From 1983 to 1989 Schmidt photographed in France, Poland, Spain and Belgium.

In 1986 Schmidt began to study music (his childhood dream) and learning to play the traverse flute.

He also studied a Phenomenology of Music with Celibidache in Cluny and Paris from 1988 to 1990. Celibidache confirmed to him that music without the spiritual dimension is only a series of sound effects.

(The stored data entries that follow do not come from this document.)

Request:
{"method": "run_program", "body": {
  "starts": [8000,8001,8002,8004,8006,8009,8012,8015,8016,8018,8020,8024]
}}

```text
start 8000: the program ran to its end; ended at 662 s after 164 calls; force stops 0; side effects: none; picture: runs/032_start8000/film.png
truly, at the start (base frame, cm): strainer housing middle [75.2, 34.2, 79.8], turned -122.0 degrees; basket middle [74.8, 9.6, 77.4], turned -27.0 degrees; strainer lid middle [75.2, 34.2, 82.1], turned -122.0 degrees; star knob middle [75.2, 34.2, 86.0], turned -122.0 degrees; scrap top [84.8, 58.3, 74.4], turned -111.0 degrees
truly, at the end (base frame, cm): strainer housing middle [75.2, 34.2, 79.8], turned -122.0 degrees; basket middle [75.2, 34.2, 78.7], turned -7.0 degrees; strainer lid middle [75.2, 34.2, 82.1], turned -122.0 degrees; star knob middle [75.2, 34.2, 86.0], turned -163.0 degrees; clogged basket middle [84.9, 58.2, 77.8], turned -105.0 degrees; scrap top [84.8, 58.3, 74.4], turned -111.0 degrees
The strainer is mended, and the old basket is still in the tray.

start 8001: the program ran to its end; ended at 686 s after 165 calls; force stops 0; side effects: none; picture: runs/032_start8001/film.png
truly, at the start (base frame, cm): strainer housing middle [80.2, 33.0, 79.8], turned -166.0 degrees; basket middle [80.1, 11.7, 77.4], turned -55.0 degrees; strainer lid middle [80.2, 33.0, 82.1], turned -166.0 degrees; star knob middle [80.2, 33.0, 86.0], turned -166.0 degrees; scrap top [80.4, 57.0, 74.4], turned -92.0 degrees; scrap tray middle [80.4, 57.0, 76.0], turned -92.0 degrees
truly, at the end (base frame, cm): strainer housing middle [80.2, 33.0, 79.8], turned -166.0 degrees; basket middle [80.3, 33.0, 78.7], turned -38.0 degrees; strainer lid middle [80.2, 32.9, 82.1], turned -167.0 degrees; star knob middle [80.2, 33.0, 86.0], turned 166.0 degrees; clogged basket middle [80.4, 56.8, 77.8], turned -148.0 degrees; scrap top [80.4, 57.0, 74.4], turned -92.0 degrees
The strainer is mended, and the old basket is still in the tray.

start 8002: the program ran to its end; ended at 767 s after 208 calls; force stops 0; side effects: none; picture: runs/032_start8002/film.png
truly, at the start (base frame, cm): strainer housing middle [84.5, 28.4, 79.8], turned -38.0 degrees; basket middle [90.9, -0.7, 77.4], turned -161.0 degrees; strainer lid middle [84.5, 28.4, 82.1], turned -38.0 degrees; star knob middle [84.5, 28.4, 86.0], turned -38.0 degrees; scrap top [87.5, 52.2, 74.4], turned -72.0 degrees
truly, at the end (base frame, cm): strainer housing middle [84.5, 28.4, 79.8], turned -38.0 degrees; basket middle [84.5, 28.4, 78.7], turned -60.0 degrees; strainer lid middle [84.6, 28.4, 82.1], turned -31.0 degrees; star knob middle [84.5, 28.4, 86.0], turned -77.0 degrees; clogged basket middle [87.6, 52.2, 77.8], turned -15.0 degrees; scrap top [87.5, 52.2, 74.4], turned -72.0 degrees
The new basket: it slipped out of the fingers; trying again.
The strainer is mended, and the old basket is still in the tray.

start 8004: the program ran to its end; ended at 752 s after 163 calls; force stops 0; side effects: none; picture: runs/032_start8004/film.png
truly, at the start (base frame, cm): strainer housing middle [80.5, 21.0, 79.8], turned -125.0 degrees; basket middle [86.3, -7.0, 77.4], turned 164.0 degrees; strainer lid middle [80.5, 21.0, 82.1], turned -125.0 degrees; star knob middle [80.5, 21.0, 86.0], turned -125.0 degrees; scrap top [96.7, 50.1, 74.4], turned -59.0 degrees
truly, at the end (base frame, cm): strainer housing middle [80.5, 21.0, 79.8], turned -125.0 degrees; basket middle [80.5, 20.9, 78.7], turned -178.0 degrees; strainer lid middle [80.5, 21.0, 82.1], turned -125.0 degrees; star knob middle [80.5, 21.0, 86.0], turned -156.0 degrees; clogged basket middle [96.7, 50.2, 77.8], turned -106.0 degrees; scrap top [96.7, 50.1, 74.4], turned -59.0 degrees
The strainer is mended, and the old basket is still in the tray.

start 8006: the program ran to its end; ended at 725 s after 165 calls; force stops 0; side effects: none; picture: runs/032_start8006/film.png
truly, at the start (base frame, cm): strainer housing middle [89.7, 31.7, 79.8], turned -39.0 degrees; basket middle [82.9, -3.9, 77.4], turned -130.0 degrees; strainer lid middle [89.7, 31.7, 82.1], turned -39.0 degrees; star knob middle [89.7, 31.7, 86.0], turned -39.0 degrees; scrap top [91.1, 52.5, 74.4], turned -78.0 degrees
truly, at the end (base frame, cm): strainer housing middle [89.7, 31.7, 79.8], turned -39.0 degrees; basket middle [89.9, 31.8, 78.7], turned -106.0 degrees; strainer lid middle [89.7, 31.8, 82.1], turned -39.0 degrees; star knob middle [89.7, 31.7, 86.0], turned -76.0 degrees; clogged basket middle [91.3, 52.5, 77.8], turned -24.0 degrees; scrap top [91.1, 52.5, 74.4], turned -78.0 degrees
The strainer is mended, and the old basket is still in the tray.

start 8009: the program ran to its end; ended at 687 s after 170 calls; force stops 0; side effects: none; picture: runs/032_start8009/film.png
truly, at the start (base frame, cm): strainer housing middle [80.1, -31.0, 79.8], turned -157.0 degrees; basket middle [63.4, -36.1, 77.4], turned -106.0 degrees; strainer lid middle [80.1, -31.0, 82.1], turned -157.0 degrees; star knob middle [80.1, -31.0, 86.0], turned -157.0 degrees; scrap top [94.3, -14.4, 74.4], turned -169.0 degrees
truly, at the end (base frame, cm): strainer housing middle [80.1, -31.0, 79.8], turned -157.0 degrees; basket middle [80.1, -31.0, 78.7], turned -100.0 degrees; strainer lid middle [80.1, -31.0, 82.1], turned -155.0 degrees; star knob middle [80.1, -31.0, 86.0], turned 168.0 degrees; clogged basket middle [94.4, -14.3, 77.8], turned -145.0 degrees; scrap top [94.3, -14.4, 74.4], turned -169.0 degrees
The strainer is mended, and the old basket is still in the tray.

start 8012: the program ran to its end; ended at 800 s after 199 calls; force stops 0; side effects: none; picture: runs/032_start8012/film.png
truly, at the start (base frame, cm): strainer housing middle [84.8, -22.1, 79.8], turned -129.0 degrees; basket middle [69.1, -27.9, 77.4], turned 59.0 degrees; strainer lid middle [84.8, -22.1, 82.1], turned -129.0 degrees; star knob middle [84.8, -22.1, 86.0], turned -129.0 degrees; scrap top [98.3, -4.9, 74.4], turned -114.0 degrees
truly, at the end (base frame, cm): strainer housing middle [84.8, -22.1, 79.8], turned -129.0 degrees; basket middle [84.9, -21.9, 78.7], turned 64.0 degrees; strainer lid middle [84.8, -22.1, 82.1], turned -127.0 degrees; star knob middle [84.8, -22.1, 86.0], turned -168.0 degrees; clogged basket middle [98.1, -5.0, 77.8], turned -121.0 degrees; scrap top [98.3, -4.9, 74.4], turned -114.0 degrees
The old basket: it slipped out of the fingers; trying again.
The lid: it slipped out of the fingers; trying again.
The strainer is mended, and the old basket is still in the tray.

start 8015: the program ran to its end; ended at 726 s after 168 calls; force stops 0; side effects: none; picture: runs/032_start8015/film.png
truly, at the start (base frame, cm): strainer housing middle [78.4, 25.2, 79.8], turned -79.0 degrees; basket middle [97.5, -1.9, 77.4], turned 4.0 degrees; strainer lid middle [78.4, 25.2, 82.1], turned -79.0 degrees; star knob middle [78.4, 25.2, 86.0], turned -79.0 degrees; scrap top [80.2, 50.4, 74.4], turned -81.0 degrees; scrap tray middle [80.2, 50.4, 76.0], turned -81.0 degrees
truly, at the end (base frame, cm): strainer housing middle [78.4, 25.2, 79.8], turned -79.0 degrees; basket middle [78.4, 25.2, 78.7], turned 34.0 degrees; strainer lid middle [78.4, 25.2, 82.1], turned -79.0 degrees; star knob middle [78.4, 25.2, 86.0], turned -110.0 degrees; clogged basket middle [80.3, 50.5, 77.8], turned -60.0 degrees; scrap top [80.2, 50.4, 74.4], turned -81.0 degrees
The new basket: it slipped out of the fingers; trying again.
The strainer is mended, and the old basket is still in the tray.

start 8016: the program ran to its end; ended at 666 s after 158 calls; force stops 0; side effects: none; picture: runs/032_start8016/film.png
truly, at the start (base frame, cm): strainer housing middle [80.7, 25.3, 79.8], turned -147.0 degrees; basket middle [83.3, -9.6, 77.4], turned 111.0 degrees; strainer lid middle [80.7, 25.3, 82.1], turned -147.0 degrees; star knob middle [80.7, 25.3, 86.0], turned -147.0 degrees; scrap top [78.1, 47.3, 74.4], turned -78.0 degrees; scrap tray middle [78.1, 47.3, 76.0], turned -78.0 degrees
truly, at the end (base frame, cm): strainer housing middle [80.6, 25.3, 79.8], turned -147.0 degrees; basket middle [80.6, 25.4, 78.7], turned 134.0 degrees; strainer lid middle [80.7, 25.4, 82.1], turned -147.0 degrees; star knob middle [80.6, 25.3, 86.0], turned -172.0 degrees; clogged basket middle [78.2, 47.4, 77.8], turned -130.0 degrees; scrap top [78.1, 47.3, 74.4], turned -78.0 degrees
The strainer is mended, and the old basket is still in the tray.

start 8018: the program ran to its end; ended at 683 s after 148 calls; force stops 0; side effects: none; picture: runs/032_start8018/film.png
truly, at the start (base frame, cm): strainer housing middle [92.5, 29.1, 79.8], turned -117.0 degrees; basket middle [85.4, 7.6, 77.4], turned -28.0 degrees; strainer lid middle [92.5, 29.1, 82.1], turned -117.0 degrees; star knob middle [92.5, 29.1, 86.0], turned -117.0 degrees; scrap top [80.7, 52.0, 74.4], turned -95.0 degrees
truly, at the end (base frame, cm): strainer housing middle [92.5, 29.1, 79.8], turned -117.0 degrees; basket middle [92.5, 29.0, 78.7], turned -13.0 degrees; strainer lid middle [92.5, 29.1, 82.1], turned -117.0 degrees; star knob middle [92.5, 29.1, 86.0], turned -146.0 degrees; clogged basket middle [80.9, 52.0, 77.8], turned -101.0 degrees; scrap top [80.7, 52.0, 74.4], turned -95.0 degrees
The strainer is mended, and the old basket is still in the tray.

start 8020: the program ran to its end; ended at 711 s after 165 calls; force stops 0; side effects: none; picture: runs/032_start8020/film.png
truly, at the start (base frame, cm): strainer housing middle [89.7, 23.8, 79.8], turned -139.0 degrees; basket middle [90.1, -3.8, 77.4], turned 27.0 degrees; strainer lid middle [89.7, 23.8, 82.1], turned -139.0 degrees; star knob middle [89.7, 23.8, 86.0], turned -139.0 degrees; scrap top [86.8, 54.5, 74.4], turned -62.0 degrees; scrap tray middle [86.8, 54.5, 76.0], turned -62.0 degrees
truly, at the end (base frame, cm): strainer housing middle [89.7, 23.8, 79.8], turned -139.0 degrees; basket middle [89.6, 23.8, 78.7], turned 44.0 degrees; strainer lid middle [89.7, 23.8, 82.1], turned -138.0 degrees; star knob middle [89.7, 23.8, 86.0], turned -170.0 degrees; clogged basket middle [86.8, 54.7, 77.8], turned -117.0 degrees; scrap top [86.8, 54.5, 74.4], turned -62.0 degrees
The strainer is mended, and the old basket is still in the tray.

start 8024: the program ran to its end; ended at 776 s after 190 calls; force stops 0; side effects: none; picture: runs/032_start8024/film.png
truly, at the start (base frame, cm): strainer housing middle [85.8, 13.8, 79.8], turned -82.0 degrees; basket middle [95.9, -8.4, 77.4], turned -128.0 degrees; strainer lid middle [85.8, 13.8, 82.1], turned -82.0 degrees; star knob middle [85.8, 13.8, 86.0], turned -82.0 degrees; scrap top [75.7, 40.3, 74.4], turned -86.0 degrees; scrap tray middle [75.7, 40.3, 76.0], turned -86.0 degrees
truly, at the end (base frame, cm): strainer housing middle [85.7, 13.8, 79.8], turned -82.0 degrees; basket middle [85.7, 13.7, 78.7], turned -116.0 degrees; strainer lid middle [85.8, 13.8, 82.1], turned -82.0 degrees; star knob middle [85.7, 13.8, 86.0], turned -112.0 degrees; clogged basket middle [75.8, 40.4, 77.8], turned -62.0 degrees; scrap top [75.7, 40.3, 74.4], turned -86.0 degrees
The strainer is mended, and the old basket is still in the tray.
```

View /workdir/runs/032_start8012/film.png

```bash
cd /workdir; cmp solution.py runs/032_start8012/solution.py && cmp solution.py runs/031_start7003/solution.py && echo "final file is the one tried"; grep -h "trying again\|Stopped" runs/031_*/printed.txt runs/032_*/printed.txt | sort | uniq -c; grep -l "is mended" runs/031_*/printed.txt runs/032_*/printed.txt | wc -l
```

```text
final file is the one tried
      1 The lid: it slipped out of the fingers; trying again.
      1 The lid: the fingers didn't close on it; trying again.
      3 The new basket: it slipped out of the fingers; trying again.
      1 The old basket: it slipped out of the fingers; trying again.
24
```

Inspired by Celibidache, Schmidt created his own Phenomenology of the Image, which he started to teach.

In 1994 the Parisian Editions Cercle d’art published an album titled “Marian Schmidt” with 81 of his photographs and an introduction by Edouard Boubat.

In 1997, Schmidtand his wife decided to leave France and settle in Warsaw, Poland with their son, Arthur.Schmidt taught photography at the Academy of Fine Arts in Poznań and in ZPAF (the Union of Polish Photographers) in Warsaw.

In 2000, he founded and began to direct the Warsaw School of Photography and Graphic Design where he taught expressive photography, phenomenology of the image and transcendence in art.

During the same year his third book “Unusual Conversations with Father Jan Twardowski”(an outstanding Polish poet),was published in Warsaw.

Schmidt also taught photography at the National Film School in Łódź, where in 2002 he obtained the degree of Habilitated Doctor in the field of Cinema and the specialty of Fine Art Photography.

Around 2009 he started writing a book on photography, which includes his phenomenology of the image.

In 2017, Schmidt co-published his fourth book in collaboration with the History Meeting House: “Inside Poland – Marian Schmidt Photographs”. The book was published alongside a photography exhibition of over a hundred of Schmidt’s photographs of Poland, which he began taking in 1974. This was Marian Schmidt’s last exhibition.

Marian Schmidt died in Krakow, on the 7th of March 2018 due to complications from heart surgery.